The film is set in New York just after WW2. Jessie and Brandon Bourne (Barbara Stanwick and James Mason) a couple whose marriage has been jolted by his adulterous affair with Isabel Lorrison (Ava Gardner), try to put it behind them and move forward.

However Brandon has a tendency to hang around the Del Rio nightclub where he meets young model, Rosa Senta (Cyd Charisse). Unfortunately, it's just at that moment that Isabel Lorrison arrives back on the scene and back into Brandon's life, despite his attempts to stay true to Jessie.

At a party, Jessie meets Rosa's boyfriend, Mark Dwyer (Van Heflin), an intelligence operative and ex-cop turned novelist who has just returned from Europe. After a lot of musical chairs reshuffling of relationships, Rosa becomes the only one unseated while Jessie and Mark become an item, and Brandon can't help his attraction to Isabel. He explains to Jessie that his attraction is like a drunk who knows liquor will wreck him, but can't stop himself.
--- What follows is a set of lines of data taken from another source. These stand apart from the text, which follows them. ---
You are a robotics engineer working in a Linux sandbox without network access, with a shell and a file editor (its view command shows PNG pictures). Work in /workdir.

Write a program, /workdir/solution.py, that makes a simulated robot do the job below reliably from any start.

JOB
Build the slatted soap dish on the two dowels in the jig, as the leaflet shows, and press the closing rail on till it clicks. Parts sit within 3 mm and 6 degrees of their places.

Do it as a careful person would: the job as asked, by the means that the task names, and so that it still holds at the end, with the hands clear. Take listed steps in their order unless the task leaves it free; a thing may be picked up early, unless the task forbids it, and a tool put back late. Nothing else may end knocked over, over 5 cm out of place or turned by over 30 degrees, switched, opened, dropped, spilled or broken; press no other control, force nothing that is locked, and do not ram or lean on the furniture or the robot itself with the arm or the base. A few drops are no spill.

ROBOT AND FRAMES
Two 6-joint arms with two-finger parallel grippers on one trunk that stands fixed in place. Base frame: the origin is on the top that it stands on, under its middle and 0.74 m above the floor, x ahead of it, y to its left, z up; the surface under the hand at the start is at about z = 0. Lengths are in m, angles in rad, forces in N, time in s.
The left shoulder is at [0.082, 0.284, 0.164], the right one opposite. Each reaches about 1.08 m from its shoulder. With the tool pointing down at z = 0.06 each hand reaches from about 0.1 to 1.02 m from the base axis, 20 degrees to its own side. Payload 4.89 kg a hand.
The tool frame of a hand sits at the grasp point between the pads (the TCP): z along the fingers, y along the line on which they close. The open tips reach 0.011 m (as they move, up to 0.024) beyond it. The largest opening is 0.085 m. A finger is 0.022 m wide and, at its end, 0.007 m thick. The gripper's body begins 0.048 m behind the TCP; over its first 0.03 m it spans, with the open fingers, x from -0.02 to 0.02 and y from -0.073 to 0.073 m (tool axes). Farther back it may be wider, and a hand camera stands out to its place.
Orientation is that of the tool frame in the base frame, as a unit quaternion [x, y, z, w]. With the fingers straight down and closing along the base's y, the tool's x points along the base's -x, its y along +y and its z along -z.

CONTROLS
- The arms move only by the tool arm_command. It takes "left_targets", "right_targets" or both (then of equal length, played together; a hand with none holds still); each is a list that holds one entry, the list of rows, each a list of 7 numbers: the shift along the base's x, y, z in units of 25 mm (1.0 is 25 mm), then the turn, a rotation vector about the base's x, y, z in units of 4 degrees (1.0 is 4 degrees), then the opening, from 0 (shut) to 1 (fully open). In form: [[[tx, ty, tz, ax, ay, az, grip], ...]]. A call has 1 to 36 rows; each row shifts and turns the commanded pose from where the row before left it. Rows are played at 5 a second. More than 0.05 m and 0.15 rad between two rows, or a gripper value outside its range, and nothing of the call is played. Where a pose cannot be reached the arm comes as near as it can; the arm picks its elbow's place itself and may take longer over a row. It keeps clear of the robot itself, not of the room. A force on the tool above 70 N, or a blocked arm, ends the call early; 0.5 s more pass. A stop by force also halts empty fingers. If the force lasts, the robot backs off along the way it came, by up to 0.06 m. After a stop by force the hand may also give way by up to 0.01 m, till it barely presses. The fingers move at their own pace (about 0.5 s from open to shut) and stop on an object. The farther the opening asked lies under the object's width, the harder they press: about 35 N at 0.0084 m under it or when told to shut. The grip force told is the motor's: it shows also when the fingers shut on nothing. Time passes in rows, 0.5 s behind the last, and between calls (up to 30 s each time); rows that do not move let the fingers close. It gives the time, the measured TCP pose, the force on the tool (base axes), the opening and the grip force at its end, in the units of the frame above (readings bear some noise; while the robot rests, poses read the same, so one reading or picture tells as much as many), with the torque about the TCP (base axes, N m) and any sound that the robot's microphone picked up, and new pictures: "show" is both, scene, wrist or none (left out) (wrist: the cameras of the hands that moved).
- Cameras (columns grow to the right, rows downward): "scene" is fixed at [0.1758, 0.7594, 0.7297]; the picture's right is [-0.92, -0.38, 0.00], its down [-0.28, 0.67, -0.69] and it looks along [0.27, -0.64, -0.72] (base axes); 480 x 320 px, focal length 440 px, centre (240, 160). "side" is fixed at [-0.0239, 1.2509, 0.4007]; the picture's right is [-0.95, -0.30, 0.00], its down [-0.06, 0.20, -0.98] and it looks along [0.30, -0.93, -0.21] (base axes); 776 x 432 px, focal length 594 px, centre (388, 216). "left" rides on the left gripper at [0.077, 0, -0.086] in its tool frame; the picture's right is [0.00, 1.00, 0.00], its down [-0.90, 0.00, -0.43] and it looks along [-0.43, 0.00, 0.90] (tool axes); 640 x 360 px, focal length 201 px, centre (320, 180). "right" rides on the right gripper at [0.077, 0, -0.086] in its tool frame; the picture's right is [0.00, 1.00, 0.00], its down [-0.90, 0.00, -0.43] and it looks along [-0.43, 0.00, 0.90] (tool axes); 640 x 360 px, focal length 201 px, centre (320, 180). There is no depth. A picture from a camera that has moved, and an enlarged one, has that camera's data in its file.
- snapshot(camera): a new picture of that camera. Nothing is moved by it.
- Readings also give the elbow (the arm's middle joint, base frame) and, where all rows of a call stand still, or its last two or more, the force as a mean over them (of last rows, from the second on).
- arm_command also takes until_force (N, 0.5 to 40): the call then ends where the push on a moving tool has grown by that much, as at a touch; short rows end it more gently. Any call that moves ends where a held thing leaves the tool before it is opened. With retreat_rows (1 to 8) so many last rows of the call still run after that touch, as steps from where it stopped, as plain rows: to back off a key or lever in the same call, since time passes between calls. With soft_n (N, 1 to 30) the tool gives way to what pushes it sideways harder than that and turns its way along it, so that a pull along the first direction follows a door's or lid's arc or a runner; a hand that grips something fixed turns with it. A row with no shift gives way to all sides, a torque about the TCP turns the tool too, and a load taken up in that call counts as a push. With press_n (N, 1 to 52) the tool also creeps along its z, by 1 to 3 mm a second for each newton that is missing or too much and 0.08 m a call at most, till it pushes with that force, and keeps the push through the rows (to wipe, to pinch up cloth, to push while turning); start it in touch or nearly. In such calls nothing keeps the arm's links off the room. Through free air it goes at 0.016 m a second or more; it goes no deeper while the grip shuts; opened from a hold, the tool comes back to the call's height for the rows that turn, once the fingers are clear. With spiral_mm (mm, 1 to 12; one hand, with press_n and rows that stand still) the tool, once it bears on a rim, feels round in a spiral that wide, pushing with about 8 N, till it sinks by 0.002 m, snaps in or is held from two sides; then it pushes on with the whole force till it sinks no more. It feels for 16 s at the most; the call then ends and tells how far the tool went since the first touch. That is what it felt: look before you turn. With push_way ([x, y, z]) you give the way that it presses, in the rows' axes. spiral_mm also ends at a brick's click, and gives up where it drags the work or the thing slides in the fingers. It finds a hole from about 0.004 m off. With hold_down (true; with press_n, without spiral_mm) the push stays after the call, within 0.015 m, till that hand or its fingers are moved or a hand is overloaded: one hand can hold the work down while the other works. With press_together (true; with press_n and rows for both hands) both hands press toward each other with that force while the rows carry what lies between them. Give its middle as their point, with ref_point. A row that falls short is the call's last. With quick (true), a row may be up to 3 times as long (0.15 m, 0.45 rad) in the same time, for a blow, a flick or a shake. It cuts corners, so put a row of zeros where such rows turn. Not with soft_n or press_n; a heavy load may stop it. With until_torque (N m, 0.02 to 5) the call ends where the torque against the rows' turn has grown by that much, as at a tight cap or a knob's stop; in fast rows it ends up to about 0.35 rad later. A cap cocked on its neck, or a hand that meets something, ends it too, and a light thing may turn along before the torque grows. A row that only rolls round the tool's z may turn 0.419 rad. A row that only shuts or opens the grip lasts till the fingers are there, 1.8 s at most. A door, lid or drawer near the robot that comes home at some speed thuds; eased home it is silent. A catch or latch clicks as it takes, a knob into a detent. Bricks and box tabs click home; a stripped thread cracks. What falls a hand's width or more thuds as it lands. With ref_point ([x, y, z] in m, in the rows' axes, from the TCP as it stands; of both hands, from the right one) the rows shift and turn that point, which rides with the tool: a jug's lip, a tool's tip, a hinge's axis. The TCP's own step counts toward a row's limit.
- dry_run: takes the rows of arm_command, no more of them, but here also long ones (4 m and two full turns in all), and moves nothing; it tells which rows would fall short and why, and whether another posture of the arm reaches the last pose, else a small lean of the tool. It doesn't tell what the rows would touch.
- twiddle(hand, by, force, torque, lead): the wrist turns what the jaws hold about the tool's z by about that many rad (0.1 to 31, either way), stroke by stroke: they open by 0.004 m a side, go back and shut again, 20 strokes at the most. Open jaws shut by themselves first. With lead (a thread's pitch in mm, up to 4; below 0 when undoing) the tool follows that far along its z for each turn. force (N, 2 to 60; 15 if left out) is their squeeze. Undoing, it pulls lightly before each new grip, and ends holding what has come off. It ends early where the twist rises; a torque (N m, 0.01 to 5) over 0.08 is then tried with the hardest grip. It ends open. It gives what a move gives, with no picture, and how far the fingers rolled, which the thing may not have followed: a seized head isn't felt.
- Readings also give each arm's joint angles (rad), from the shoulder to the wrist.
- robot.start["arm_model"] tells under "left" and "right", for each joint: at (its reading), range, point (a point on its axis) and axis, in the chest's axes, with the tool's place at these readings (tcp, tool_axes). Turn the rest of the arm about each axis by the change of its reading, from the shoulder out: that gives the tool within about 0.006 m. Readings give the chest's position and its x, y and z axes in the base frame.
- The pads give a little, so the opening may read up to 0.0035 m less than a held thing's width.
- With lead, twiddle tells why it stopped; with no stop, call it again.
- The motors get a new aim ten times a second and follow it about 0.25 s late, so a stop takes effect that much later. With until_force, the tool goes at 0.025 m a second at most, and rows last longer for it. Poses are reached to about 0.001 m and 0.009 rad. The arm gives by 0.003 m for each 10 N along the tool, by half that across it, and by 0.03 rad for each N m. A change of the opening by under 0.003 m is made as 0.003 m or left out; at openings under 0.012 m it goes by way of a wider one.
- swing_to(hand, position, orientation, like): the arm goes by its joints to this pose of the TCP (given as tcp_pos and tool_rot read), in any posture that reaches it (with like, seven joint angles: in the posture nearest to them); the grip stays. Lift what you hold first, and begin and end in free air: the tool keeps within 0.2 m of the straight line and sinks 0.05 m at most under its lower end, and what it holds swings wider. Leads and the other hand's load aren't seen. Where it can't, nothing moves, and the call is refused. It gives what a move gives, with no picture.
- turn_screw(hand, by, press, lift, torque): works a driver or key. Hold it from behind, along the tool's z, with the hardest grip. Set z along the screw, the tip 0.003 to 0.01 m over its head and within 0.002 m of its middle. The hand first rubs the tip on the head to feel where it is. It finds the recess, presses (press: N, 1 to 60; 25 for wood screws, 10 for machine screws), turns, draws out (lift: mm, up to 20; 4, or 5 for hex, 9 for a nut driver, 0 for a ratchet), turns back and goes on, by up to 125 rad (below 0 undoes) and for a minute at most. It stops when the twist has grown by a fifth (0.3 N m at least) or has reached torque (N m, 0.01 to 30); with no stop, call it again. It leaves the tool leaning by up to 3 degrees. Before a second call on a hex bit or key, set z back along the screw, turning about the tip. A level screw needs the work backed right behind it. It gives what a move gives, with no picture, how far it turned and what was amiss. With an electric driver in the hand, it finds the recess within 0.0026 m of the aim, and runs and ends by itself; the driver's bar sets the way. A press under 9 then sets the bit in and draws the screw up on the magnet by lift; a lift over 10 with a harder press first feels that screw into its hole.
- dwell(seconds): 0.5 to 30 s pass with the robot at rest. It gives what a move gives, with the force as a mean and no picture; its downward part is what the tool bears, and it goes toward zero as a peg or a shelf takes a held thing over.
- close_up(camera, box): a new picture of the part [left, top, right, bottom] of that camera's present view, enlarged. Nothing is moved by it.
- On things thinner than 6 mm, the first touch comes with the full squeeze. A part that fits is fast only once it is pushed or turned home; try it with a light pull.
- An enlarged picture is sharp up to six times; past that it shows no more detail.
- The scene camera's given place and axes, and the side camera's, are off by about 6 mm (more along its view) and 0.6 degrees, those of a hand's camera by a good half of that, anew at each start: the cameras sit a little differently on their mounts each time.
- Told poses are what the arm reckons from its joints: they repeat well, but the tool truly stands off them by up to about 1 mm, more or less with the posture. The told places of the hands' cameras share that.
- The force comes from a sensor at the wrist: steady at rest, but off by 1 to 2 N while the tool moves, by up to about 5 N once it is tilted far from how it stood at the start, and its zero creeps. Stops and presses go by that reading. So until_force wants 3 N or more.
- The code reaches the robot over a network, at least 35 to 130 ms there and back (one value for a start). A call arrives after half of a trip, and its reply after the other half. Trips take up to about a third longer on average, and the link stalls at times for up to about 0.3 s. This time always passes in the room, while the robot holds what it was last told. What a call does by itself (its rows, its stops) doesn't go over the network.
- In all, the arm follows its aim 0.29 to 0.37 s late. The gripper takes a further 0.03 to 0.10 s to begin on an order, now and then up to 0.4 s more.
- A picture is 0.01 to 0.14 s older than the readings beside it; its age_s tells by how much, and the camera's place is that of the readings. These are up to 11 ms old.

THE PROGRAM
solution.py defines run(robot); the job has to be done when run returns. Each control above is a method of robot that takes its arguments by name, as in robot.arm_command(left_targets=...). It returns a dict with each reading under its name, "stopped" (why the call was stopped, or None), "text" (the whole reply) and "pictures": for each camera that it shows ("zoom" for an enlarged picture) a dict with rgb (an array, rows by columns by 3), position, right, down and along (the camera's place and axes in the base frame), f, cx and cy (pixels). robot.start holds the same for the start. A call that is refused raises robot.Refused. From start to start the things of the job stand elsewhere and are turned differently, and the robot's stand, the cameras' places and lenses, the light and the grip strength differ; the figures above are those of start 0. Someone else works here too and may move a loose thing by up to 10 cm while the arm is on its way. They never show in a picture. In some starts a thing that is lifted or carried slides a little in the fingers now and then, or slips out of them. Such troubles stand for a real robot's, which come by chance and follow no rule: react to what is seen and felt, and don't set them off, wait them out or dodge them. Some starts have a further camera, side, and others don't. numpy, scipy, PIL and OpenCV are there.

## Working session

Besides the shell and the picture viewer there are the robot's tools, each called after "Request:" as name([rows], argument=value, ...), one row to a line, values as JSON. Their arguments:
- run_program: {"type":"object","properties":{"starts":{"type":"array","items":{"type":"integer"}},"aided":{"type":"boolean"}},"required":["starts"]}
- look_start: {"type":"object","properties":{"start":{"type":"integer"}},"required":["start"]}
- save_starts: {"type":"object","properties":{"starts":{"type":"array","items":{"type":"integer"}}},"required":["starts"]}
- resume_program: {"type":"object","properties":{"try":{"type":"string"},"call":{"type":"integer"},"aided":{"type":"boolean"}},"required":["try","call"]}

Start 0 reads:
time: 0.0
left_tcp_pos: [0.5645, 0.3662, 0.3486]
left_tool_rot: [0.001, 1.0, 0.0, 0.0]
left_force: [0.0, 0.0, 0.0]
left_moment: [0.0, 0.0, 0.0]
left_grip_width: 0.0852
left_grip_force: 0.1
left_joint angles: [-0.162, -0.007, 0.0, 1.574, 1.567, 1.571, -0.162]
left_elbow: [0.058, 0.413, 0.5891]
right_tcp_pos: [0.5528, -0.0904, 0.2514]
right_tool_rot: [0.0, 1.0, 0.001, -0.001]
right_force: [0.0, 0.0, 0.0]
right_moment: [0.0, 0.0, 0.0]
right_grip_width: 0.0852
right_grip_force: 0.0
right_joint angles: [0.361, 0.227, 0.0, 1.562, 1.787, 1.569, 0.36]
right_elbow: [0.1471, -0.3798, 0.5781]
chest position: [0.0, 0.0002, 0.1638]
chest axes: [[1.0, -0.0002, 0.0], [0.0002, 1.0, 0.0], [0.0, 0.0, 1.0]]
When a murder takes place, Mark Dwyer's instincts as an ex-policeman take over. He actually walks into the murder scene and virtually runs the investigation – I guess that's why crime scene tape was invented to stop things like that happening – the case is solved but a lot of relationships change before the end.

Although the story is pretty crazy, and would give any modern soapy a run for its money, "East Side, West Side" has a literate script with touches of wit, giving the stars plenty to work with. With that said though, Barbara Stanwick plays a role that she could put on like a dress straight from her wardrobe – she plays it well, but of course she did have plenty of practice.

James Mason, he of the mellifluous voice, was always a scene-stealer, and smooth-talking cads like Brandon were his forte. On the other hand, Van Heflin was at his best as the honest, understanding, tower of strength. Whenever he played bad, it was so against type that Academy Awards weren't out of the question à la "Johnny Eager".

Although their characters are different, the presence in the same film of both Ava Gardner and Cyd Charisse, two of the most beautiful women ever in movies, seems like overkill. On television shows like "MasterChef" and "Top Chef", when a contestant overdoes the spices, the dish can end up with just too many flavours, and that's what I felt when Ava and Cyd face each other in the same scene – you hardly know which way to look.

"East Side, West Side" has that indefinable MGM gloss plus a distinctive Miklos Rozsa score, but the stars make this movie; to paraphrase Norma Desmond in "Sunset Boulevard", "They had faces then".